Opinião – Punição criminal para a perseguição virtual (“stalking”)

15/04/2021 13:07

LGPD coíbe práticas abusivas
Lei moderniza instrumentos

O advento da rede mundial de computadores –a chamada internet– causou uma verdadeira revolução no mundo, nos sentidos mais profundos, densos e efetivos da palavra revolução. A chamada era da informação foi impactada decisivamente, já que a nova dinâmica estabelecida em relação à circulação e difusão informacional ganhou contornos ineditamente avançados.

O jornalismo romântico dos jornais impressos e seus “furos de reportagem” não teria como competir com a nova realidade dos portais digitais, guarnecidos por equipes robustas de reportagem, que conseguem transmitir a nova informação ao público quase de forma sincronizada em relação à ocorrência dos fatos. Alguns cliques separam o acontecimento de sua comunicação e difusão.

A primavera árabe foi articulada pelas redes sociais, que mobilizam as pessoas pelo mundo. Agora temos já consultas médicas por telemedicina, os aplicativos nos permitem otimizar a mobilidade, hospedagens, alimentação e uma infinidade de outros serviços. As pessoas começam relacionamentos afetivos, conectando-se por redes sociais ou sites de relacionamentos.

Muitos se conectam, outros se acomodam neste tipo de relação digital e, por esta razão, acabam se afastando. E outras tantas cometem crimes usando a internet. Os golpes digitais têm aumentando exponencialmente, especialmente nos tempos de isolamento em virtude da pandemia. Há comercialização de entorpecentes, através da internet, além das ameaças, “cyberbullyng”, “cancelamentos” e “lacrações”.

Ao mesmo tempo em que se difundiu o uso da internet em todos os níveis, para as mais diversas finalidades, com ganhos evolutivos tecnológicos, criou-se uma verdadeira esfera existencial paralela, retratada em relação ao mundo das redes sociais no documentário “o dilema das redes”, onde se descrevem as técnicas e metodologias utilizadas para capturar e viciar seus usuários, visando o lucro.

Infelizmente, nos tempos atuais percebe-se a prática reiterada de comportamentos inadequados no campo virtual. A Lei Geral de Proteção de Dados veio para suprir uma parte desta demanda. Uma nova lei atenderá uma outra faceta relevante, pois infelizmente é corriqueiro tomar-se conhecimento de práticas abusivas violadoras da liberdade individual.

O Direito Penal, em especial, vem passando por processo de adaptação a estes novos tempos e na semana passada, escreveu-se um novo capítulo desta sequência com a criminalização do crime de perseguição, conhecido popularmente como “stalking”. A Lei 14.132 de 31 de março incluiu novas figuras punitivas no grupo de crimes dedicados a proteger a liberdade individual.

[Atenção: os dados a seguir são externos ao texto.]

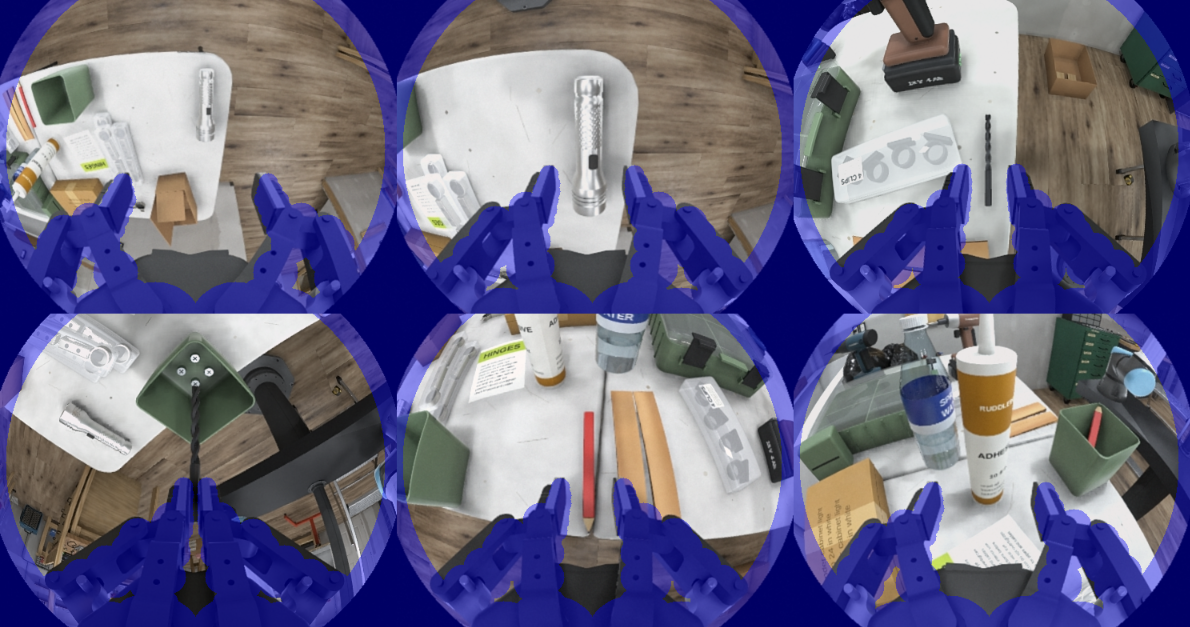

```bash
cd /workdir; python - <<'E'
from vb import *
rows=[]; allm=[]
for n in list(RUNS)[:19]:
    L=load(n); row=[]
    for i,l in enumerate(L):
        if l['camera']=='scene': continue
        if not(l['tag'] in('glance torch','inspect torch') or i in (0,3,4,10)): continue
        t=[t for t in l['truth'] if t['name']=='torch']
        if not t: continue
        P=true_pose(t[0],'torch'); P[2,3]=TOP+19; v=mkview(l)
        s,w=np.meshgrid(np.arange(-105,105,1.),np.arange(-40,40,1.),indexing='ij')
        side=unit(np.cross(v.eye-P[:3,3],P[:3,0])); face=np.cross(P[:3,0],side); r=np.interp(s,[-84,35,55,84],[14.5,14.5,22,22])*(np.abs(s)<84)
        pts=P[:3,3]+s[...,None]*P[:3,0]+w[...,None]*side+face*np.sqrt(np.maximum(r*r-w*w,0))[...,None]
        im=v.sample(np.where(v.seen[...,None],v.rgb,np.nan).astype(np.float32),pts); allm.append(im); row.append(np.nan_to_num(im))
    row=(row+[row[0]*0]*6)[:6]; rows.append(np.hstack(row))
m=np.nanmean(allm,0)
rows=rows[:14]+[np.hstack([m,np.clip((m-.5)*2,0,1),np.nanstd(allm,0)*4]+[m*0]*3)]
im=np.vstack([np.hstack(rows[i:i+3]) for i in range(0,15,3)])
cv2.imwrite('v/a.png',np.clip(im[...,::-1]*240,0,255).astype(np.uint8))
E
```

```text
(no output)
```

A partir de agora, a perseguição reiterada, inclusive no campo digital (via Instagram, Facebook, Twitter, WhatsApp, e-mails, LinkedIn, etc), caracterizada por atos invasivos ou perturbadores da liberdade ou privacidade é punida com reclusão de 6 meses a 2 anos, além da multa, com aumento de metade se a vítima for criança, adolescente ou idoso, se duas ou mais pessoas praticarem o delito, se usarem arma ou se for contra mulher por ser mulher.

Obviamente que se o comportamento ultrapassa a linha do ato perturbador à privacidade, caracterizando propriamente ameaça física, psicológica ou ato restritivo à liberdade de locomoção, a conduta também se pune, mas não se exige que se chegue a tanto. Basta a simples invasividade, a perturbação reiterada à privacidade, que pode acontecer por mensagens diretas ou mesmo por comentários ou postagens publicadas no próprio perfil da vítima ou mesmo em perfis de terceiros, visando perturbar a privacidade de alguém, expondo-a a terceiros.

As décadas que se passaram desde o início deste processo não foram suficientes para mostrar a muitas pessoas que comportamentos criminosos no plano virtual não possuem salvo conduto. As técnicas de investigação se sofisticam cada vez mais e os instrumentos legais se tornam mais abrangentes e eficientes para proteger as pessoas e seus bens jurídicos. Esta nova lei ajuda a domar preventivamente estes “leões e leoas de internet”, que muitas vezes chegam a se esconder atrás de perfis falsos para dar vazão a seus ressentimentos e se consideram intocáveis, mas, no fundo, não passam de covardes.

 

 

 

 

Por Roberto Livianu, 52, é procurador de Justiça, atuando na área criminal, e doutor em direito pela USP. Idealizou e preside o Instituto Não Aceito Corrupção. Integra a bancada do Linha Direta com a Justiça, da Rádio Bandeirantes, é articulista da Folha de S. Paulo e do Estado de S.Paulo e é colunista da Rádio Justiça, do STF.